イメージチェンジを狙って、マクドナルドの新しいコマーシャルが放映される。といっても、もっとお客さんに来てもらおう、といった内容ではない。アメリカではマクドナルド=給料が安い、職として将来性が無い、昇給は望めない、などといった見方が大衆に定着してしまっている。だから当然な結果として、長期的にマクドナルドで働く人は少なく、どうしても高校生のパートタイマーが中心になってしまう。こんな企業イメージを変えよう、というのが新コマーシャルの目的だ。
ロイターの報道によれば、このコマーシャルには、ロサンゼルスオリンピックで金メダルを取った、カール・ルイス選手が起用される。何故カール・ルイス選手なのか?理由は少なくとも二つある。先ず、マクドナルドのM字型のマークだが、あれはゴールデンアーチと呼ばれている。金メダルはゴールドだから、ゴールデンとゴールドを結びつけて勝者のイメージを強調する。カール・ルイス選手が、生まれて初めて働いた場所はマクドナルドだったそうだ。勝者が最初に選んだ仕事はマクドナルド。社会への第一歩は、マクドナルドから始まる、というわけだ。
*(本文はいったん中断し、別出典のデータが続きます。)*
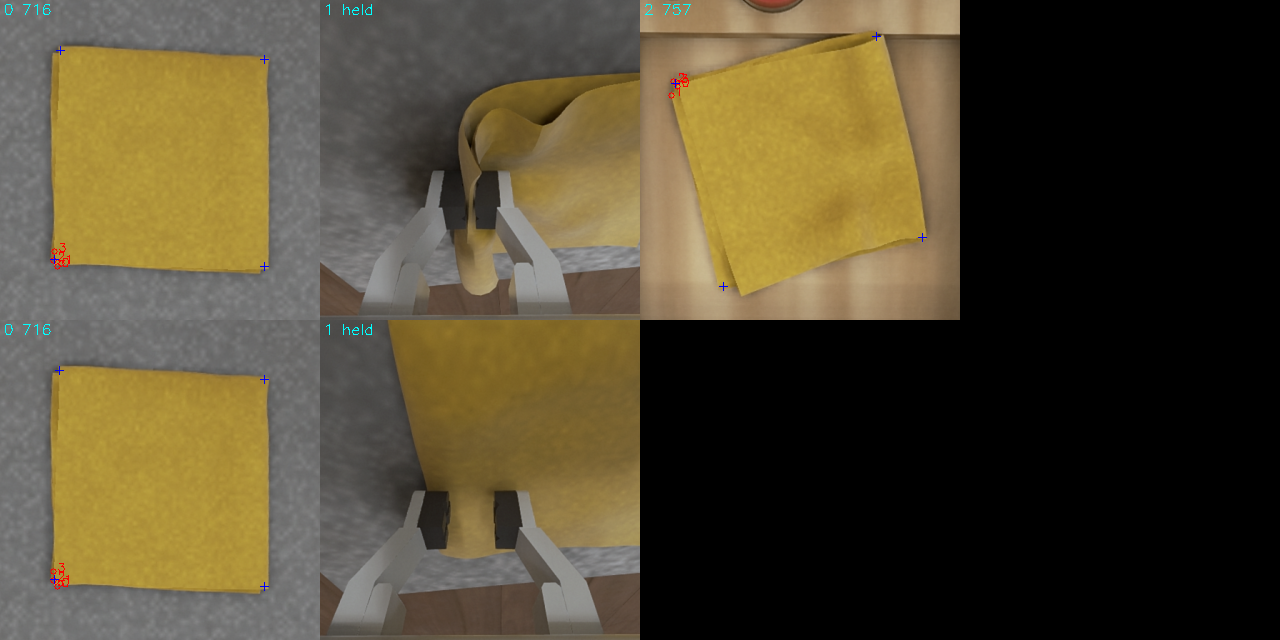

こんなコマーシャルは、マクドナルドが初ではない。大手小売店、ウォルマートも同様な企業イメージに苦しんだ前例がある。単に給料の不満だけでなく、多くの従業員は、医療保険や年金制度の不十分さを訴えていた。そこでウォルマートはコマーシャルを使った。生き生きと微笑みながら働く従業員の姿が映し出され、見るからに明るい職場、といった雰囲気が伝わってくる。
話をマクドナルドに戻そう。ジョブ(JOB)は仕事や職、という意味だが、マックジョブ(McJob)という俗語がある。マックはビッグマックで分かるようにマクドナルドを指しているが、マックジョブを辞典で引くと、こんな説明が出てくる。「給料の低い出世見込みの無い仕事。」これにはマクドナルドも参ったことだろう。
記者会見の席で、カール・ルイス選手が言ったことを記しておこう。「私がマクドナルドで働いたのは16歳のときです。チームワークと、テキパキと仕事をする重要さを学びました。とにかくスピードが大切です。もし数秒遅れていれば、金メダルは取れないように、ノロノロしていてはお客さんに渡す前に、フレンチフライは冷えてしまいます。」はたしてマクドナルド、スピーディーに企業イメージを一新できるだろうか。